SEZIONE PRIMA CIVILE

Composta dagli Ill.mi Sigg.ri Magistrati:

Dott. MELONI Marina – Presidente –

Dott. ACIERNO Maria – Consigliere –

Dott. CASADONTE Annamaria – Consigliere –

Dott. BALSAMO Milena – rel. Consigliere –

Dott. SOLAINI Luca – Consigliere –

ha pronunciato la seguente:

ORDINANZA

su ricorso n. 5020/2019 proposto da:

O.W., elettivamente domiciliato in ROMA, Via della Giuliana 9, presso lo studio dell’Avv.to Anna Pensiero; rappresentato e difeso, giusta procura speciale in calce al ricorso, dall’avv. Edoardo Cavicchi;

– ricorrente –

contro

MINISTERO DELL’INTERNO, rappresentato e difeso dall’Avvocatura dello Stato;

– controricorrente –

avverso la sentenza resa dalla Corte di appello di Genova, n. 1247/2018, depositata il 27/07/2018;

udita la relazione della causa svolta nella Camera di consiglio non partecipata del 18.11.2020 dal Consigliere Dott.ssa Milena Balsamo.

FATTI DI CAUSA

1. La Corte d’appello di Genova, con sentenza n. 1247/2018, ha confermato il provvedimento di rigetto pronunciato dal Tribunale di Genova che, a sua volta aveva confermato il diniego espresso dalla Commissione Territoriale per il riconoscimento della Protezione Internazionale di Roma in ordine alle istanze di riconoscimento dello status di rifugiato nonchè dell’istanza proposta via subordinata, di protezione sussidiaria ed in via ulteriormente gradata di protezione umanitaria avanzate da O.W., nato in *****.

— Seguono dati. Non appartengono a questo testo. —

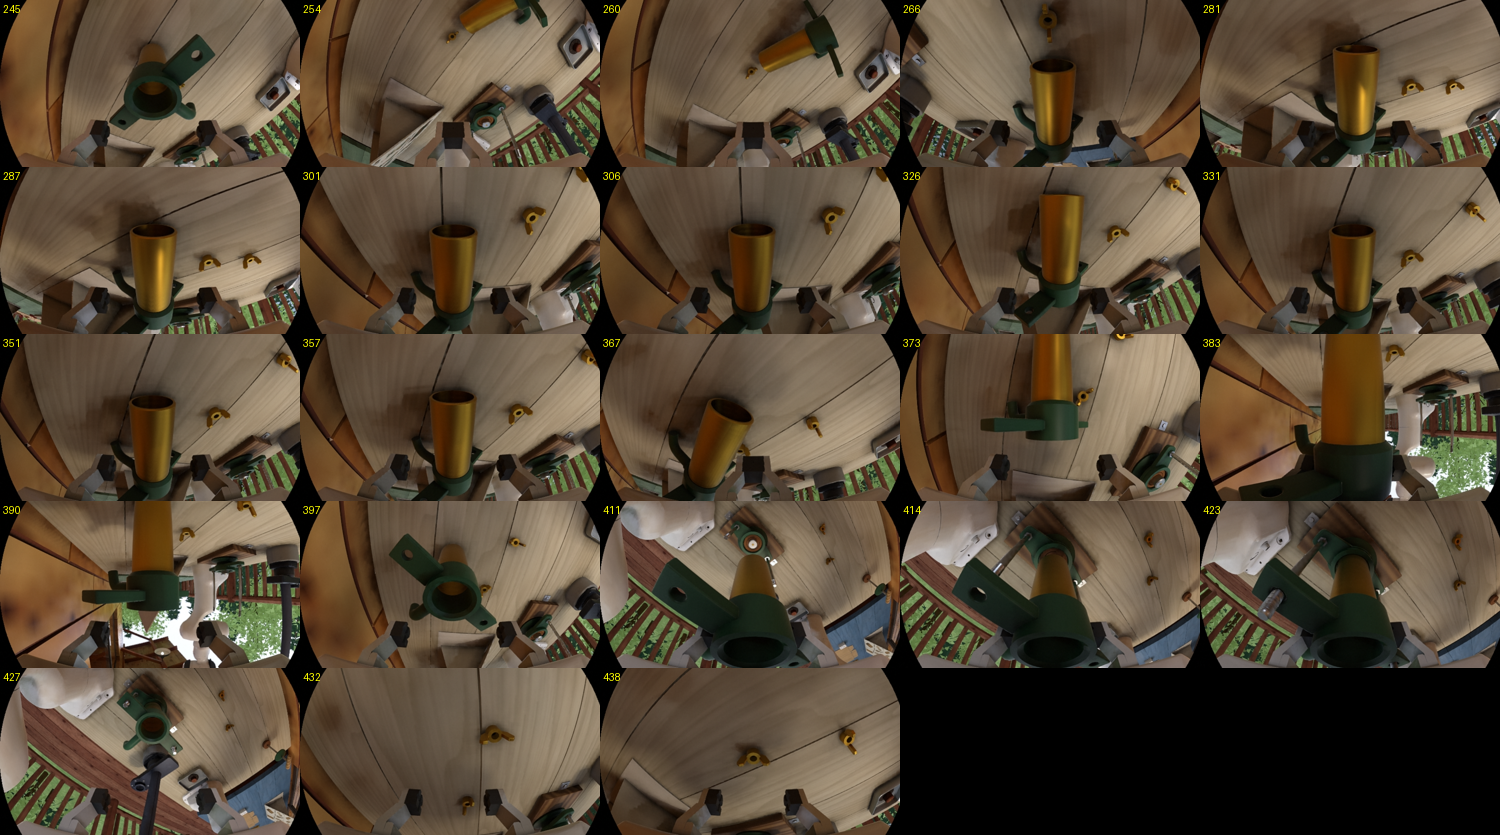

Il richiedente asilo, proveniente dallo Stato della Nigeria, aveva riferito alla Commissione Territoriale per il riconoscimento della Protezione Internazionale di Roma di essere fuggito dal proprio Paese in quanto temeva di essere ucciso, come la madre, dagli abitanti del villaggio a causa della conversione alla religione cristiana; che aveva subito insieme al fratello minacce di morte (pervenutegli tramite il padre, sciamano del villaggio) e il tentativo di incendio dell’abitazione, aggressioni che lo inducevano in conseguenza a fuggire dal Paese con l’aiuto di un pastore.

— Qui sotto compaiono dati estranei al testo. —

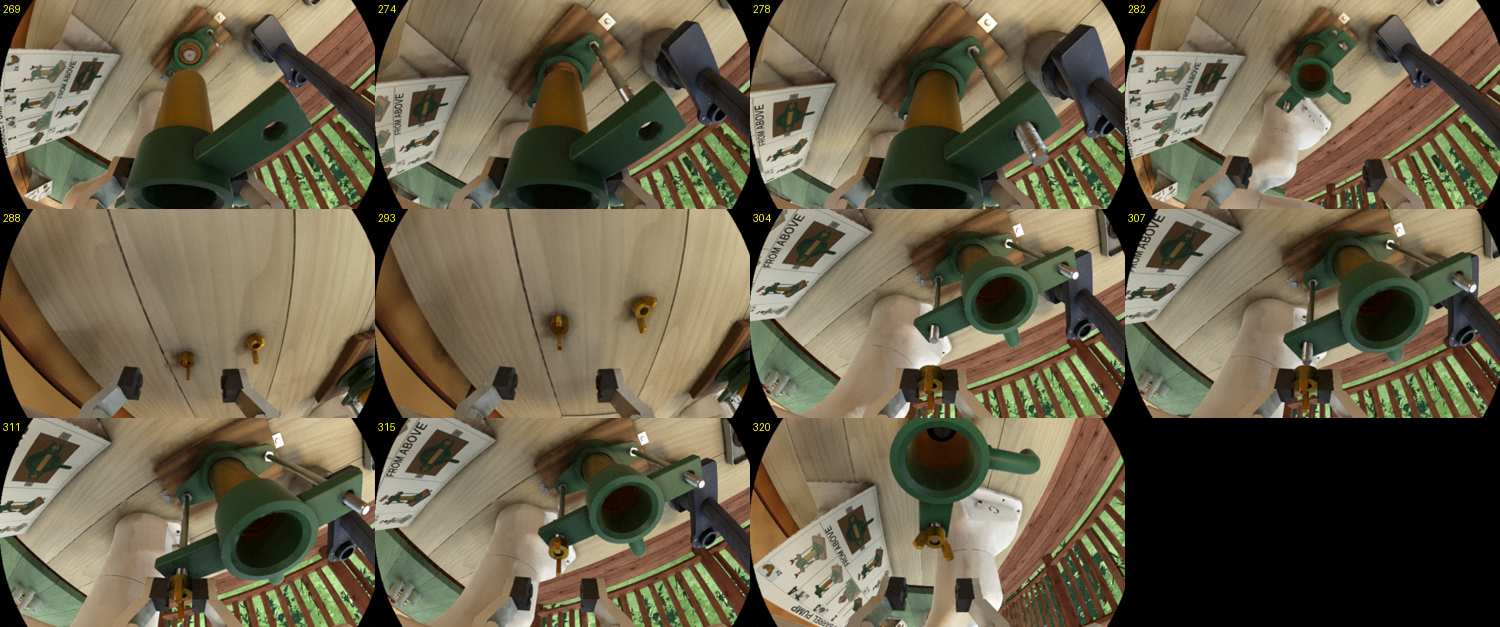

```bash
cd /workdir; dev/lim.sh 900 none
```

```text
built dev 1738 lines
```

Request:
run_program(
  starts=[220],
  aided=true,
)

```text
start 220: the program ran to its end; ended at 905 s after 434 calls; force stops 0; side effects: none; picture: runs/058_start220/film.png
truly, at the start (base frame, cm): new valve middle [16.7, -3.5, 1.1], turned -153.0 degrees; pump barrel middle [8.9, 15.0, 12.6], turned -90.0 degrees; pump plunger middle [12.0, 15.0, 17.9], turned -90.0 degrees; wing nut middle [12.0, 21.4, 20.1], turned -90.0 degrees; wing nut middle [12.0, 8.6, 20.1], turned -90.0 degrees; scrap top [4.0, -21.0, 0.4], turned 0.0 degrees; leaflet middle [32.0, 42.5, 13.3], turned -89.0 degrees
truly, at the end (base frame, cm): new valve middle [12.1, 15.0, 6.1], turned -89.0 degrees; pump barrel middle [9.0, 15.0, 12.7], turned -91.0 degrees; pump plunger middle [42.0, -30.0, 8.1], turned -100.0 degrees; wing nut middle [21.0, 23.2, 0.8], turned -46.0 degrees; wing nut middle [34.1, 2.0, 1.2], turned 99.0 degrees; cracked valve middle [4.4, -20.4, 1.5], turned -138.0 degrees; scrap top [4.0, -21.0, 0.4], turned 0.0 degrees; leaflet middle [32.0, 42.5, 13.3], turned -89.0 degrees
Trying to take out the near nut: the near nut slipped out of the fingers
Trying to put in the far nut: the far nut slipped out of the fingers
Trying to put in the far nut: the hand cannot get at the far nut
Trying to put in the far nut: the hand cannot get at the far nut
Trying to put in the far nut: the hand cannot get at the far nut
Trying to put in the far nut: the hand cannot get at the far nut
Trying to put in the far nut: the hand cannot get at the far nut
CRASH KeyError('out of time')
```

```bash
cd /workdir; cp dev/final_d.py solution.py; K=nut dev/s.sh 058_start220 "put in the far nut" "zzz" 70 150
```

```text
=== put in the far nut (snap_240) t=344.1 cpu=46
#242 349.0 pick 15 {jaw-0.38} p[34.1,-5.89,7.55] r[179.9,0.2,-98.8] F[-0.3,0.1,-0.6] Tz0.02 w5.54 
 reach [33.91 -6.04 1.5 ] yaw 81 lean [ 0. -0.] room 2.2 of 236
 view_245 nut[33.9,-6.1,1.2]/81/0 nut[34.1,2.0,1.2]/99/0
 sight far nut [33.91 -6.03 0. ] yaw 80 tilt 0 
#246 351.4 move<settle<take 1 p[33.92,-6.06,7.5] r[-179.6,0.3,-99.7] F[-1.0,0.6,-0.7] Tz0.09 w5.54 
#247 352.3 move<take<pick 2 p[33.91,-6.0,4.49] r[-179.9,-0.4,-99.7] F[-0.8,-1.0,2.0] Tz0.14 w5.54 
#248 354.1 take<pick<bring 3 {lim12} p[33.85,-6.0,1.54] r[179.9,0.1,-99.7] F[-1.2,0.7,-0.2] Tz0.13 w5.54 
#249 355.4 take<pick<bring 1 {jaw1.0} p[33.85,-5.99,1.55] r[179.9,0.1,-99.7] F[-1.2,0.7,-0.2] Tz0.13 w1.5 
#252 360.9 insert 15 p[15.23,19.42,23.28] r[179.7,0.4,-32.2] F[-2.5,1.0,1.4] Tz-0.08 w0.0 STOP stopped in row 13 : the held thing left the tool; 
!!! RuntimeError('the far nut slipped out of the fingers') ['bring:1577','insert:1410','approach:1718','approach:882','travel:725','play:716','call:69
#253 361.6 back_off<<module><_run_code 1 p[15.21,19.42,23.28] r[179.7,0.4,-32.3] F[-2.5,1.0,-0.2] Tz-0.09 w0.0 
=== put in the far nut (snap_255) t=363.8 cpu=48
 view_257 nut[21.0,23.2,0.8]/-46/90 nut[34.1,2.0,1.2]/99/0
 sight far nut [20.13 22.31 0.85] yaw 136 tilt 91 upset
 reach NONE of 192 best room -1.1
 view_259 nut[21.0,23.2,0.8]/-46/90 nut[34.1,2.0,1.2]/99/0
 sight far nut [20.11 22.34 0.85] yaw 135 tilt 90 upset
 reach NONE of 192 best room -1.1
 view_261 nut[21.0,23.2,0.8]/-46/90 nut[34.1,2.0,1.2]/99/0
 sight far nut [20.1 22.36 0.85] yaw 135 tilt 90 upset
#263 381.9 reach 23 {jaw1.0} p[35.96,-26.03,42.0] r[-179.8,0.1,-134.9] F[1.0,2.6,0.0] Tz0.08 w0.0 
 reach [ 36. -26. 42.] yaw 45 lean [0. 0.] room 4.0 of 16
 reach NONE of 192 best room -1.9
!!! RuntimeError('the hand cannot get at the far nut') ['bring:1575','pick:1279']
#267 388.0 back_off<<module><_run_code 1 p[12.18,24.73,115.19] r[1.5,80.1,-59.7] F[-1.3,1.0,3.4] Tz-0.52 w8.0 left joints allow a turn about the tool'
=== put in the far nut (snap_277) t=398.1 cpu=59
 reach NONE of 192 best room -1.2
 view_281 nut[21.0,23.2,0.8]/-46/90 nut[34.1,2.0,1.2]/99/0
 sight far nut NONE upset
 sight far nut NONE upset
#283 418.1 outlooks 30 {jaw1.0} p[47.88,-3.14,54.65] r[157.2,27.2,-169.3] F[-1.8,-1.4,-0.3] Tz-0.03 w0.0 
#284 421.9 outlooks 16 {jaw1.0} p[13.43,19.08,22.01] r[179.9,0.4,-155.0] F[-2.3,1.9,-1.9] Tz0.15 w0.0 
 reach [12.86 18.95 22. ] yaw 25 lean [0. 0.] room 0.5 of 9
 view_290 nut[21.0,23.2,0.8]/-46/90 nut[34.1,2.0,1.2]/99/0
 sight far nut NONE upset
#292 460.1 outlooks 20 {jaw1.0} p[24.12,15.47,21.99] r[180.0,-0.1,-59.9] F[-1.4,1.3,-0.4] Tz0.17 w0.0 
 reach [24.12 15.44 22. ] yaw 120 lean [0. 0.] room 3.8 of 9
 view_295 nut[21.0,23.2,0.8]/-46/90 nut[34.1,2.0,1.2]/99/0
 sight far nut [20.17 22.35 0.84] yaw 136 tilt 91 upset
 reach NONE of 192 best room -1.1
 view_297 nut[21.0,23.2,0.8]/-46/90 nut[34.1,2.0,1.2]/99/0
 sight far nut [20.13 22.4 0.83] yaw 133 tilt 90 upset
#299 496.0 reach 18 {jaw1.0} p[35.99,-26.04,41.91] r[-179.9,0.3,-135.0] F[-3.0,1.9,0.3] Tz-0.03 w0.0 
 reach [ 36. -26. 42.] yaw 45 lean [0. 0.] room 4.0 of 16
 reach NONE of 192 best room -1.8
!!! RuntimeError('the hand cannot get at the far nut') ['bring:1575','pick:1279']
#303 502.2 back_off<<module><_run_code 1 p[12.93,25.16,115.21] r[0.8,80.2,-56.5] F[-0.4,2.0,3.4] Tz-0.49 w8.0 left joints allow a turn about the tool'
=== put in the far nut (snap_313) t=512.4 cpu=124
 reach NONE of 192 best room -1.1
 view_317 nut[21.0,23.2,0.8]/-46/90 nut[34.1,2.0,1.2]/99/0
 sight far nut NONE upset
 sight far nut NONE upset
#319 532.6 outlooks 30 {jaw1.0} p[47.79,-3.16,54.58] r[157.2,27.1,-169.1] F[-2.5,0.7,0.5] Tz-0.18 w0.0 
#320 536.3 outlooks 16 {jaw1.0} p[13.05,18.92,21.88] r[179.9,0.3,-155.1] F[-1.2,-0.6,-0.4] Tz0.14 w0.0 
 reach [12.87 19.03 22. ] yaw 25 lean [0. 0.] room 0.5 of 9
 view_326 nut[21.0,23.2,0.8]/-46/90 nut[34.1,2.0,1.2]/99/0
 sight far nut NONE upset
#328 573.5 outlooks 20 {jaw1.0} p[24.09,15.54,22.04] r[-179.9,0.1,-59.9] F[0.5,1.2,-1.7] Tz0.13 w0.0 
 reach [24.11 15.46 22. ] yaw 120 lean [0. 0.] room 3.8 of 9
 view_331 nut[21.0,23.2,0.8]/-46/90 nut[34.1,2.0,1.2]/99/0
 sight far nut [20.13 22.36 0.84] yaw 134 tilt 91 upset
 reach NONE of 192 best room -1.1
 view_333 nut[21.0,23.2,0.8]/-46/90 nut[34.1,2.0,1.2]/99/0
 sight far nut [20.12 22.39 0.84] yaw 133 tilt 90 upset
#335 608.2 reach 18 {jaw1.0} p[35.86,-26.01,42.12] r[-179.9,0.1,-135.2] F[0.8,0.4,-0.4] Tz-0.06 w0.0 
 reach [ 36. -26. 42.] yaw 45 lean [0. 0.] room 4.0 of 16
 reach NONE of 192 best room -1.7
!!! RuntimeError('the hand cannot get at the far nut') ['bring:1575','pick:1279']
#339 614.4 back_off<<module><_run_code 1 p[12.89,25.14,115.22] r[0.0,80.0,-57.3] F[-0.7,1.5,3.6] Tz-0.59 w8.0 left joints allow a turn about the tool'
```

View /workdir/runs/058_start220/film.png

I giudici di secondo grado, in particolare, hanno escluso le condizioni previste per il riconoscimento del diritto al rifugio D.Lgs. n. 251 del 2007, ex artt. 7 e 8, ed i presupposti richiesti dal D.Lgs. n. 251 del 2007, art. 14, lett. c), per la concessione della protezione sussidiaria, non emergendo elementi idonei a dimostrare che il ricorrente potesse essere sottoposto nel paese di origine a pena capitale, tortura o a trattamenti inumani o degradanti, facendo riferimento alle Coi del 2015-2016 da cui emergeva che gli attacchi terroristici da parte del gruppo ***** interessavano la parte Nord del paese.

Nel contempo, il collegio di merito riteneva non attendibile la vicenda e negava il ricorrere di uno stato di violenza indiscriminata in situazioni di conflitto armato interno o internazionale nonchè una situazione di elevata vulnerabilità individuale.

Avverso la sentenza della Corte d’appello di Genova, il ricorrente ha proposto ricorso per cassazione affidato a tre motivi.

Il Ministero dell’Interno resiste con controricorso, eccependo l’inammissibilità del ricorso.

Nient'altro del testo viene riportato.